CARLOS
ALBERTO MONTANERCARLOSAMONTANER Día 26/07/2013
A los 82 años, el
presidente tiene la mala conciencia del desastre que ha contribuido a provocar
en Cuba. No ignora el fracaso del comunismo, aunque sabe que no le alcanza la
vida para rectificar el rumbo
Intento descifrar las percepciones
de Raúl Castro, sesenta años después del ataque al
cuartel Moncada.
Ese fue el episodio que colocó a los
dos hermanos en el mapa político cubano y en las primeras páginas de todos los
diarios. En ese momento, Raúl Castro, un joven de apenas 22 años, emocional e
intelectualmente sólo era un apéndice de Fidel. Fidel era la figura
dominante.
El proceso de codependencia había
comenzado mucho antes. Sus padres, como vivían en el otro extremo del país,
durante la adolescencia de Raúl, dado que era un pésimo estudiante, se lo
habían encargado a Fidel para que «lo enderezara».
Fidel no lo enderezó. Lo utilizó. Lo
convirtió en su lugarteniente, lo introdujo en su mundillo de violencia
pistolera y lo reclutó para conquistar primero Cuba, luego África, más tarde la
galaxia. Por algo Fidel a los 18 años había sustituido legalmente su segundo
nombre. Se quitó «Hipólito» y se puso «Alejandro».

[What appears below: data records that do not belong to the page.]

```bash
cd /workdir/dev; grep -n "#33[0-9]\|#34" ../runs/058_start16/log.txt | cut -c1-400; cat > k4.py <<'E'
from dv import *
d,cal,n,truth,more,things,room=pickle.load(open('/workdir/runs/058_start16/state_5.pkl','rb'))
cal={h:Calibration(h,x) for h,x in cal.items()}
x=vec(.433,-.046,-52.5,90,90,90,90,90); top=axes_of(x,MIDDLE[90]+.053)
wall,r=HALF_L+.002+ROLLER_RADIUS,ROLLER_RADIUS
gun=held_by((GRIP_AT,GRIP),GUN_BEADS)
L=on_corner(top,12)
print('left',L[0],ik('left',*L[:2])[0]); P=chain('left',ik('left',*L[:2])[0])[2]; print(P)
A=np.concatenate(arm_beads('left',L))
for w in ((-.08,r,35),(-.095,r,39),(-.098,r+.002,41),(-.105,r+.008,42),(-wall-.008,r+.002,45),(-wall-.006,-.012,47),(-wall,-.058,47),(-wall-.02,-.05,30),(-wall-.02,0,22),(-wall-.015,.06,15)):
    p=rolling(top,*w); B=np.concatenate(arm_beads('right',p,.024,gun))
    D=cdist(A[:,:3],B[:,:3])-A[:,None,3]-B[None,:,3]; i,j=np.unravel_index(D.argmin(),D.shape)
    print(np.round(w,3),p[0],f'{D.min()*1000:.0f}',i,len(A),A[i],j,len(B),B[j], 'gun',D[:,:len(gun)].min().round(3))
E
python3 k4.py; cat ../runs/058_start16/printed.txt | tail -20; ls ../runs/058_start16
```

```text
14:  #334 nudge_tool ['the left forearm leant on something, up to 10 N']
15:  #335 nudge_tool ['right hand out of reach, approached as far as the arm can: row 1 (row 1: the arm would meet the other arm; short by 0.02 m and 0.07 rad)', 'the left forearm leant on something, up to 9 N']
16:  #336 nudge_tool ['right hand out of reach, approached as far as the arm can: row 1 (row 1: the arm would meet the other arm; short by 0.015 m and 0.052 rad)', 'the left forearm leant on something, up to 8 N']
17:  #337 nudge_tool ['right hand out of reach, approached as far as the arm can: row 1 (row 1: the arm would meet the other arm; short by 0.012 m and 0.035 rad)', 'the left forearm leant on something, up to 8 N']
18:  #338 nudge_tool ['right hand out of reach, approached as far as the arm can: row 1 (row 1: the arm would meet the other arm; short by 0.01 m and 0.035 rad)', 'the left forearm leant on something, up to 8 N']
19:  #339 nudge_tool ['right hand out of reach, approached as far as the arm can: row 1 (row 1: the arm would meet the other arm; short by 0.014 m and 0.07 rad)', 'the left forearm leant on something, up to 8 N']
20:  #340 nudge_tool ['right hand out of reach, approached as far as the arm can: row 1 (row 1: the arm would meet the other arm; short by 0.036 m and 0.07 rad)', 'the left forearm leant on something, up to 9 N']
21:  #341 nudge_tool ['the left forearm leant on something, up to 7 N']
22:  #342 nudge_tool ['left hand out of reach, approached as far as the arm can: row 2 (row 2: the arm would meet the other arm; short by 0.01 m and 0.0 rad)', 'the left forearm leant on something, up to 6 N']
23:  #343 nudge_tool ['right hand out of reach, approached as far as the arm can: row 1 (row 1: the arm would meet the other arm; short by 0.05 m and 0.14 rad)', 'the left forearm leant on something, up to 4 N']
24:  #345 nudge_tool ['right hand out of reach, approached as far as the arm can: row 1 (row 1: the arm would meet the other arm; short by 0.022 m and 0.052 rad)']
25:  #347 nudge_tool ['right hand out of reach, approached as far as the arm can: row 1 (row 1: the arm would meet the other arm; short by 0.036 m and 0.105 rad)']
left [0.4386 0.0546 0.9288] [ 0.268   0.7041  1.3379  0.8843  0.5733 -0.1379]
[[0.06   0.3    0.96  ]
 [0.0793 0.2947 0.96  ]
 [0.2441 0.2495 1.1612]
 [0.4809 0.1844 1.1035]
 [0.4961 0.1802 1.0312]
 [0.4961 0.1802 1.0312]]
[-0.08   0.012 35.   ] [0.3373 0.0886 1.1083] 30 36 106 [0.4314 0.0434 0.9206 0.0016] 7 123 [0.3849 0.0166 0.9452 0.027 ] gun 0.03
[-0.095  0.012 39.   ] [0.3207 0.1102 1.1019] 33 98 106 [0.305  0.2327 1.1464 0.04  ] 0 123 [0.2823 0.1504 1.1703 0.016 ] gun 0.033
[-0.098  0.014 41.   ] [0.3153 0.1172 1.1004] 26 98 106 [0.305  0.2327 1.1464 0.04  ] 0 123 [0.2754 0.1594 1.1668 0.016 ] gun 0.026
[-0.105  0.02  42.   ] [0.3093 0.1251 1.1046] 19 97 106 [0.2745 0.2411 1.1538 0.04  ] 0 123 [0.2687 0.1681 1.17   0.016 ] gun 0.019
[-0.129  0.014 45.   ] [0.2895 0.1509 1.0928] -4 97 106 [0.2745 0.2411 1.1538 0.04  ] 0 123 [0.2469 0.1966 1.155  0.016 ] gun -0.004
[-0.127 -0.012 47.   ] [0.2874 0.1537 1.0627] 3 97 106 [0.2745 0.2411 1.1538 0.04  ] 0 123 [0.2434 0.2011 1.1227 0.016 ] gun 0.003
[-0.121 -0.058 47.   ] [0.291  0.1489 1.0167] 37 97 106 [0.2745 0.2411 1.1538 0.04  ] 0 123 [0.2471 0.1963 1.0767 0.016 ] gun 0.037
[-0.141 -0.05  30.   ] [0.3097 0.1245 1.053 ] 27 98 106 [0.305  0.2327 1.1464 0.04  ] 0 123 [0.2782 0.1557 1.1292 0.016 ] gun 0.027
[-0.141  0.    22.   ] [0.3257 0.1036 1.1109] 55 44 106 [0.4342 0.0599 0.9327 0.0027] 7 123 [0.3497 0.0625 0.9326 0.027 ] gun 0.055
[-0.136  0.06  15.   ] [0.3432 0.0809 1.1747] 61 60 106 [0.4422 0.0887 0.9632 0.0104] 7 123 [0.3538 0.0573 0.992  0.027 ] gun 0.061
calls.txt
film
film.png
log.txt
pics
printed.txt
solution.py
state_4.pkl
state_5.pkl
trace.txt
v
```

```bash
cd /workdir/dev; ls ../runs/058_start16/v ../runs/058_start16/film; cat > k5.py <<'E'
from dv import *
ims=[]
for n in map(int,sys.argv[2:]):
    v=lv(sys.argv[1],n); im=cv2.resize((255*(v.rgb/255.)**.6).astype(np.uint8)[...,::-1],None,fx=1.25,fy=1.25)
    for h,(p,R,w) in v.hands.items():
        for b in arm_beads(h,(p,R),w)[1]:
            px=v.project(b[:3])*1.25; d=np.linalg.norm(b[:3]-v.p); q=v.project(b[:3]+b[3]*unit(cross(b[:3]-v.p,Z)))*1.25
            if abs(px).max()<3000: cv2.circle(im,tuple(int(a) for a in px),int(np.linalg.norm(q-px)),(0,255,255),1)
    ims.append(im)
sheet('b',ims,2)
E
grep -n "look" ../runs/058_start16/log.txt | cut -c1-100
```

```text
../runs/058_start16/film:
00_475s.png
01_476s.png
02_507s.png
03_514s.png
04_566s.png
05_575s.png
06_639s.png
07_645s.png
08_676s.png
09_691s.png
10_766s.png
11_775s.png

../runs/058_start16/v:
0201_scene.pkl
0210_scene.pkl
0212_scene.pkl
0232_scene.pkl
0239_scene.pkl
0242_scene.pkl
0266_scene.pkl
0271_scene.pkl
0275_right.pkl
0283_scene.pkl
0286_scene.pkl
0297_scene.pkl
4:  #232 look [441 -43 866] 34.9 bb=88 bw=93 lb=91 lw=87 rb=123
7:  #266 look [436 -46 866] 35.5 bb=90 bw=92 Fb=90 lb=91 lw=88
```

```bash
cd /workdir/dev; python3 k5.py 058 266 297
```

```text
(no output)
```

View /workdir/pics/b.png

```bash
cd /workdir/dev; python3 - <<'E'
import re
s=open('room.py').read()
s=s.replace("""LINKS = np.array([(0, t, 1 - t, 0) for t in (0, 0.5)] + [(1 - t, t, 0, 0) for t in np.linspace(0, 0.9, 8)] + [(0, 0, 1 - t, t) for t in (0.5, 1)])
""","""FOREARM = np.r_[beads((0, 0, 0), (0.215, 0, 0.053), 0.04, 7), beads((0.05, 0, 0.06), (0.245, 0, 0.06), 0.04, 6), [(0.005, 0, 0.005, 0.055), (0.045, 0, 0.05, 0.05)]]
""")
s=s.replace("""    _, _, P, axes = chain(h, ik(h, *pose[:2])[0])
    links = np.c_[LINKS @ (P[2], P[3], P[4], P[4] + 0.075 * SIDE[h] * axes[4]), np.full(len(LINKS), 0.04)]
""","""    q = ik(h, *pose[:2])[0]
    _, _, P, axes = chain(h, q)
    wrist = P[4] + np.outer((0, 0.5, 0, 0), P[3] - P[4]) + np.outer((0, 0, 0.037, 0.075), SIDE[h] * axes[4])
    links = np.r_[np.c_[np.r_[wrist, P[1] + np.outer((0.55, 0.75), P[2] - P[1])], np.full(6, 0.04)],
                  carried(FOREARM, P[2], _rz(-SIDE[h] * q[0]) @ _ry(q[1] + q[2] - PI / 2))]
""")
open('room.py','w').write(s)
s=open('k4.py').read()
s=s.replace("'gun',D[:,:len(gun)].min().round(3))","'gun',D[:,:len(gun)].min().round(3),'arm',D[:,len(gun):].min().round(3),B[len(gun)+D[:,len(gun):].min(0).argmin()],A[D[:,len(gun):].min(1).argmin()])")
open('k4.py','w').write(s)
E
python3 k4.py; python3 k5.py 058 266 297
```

En efecto, Raúl, aquel chico afectuoso
y familiarmente tierno que describe su hermana Juanita, quien de
niño soñaba con ser locutor de radio, se volvió dos cosas inesperadas bajo la
influencia de Fidel: se transformó en un eficiente matarife, mucho
más organizado que su hermano, y en un aprendiz de comunista.
Es muy probable que la temprana
vinculación de Raúl Castro al partido comunista haya sido una misión que le
encargara Fidel. Raúl no tenía autonomía propia para tomar por su cuenta una
decisión política de esa naturaleza, especialmente cuando ya Fidel planeaba el
ataque al cuartel Moncada.
Comunistas
y ortodoxos
El corazón de Fidel estaba con el
minúsculo Partido Socialista Popular, el de los comunistas, mas su cerebro y su
inescrupuloso pragmatismo le indicaban que debía permanecer vinculado al
Partido Ortodoxo, una formación mayoritaria, vagamente socialdemócrata, con
opción real de llegar al poder. La manera de solucionar ese dilema, pues, era
instalar a Raúl en el PSP, mientras él, formalmente, se mantenía dentro de la
«ortodoxia».
En los primeros meses de 1953 Raúl,
enviado por el PSP y con la anuencia de su hermano, viaja a un «Festival de la
Juventud» en Viena. En rigor, era una de esas ferias políticas armada por Moscú
para reclutar a sus futuros cuadros. En ese viaje Raúl traba su primera
relación con el KGB. Conoce al agente Sergui Leonov.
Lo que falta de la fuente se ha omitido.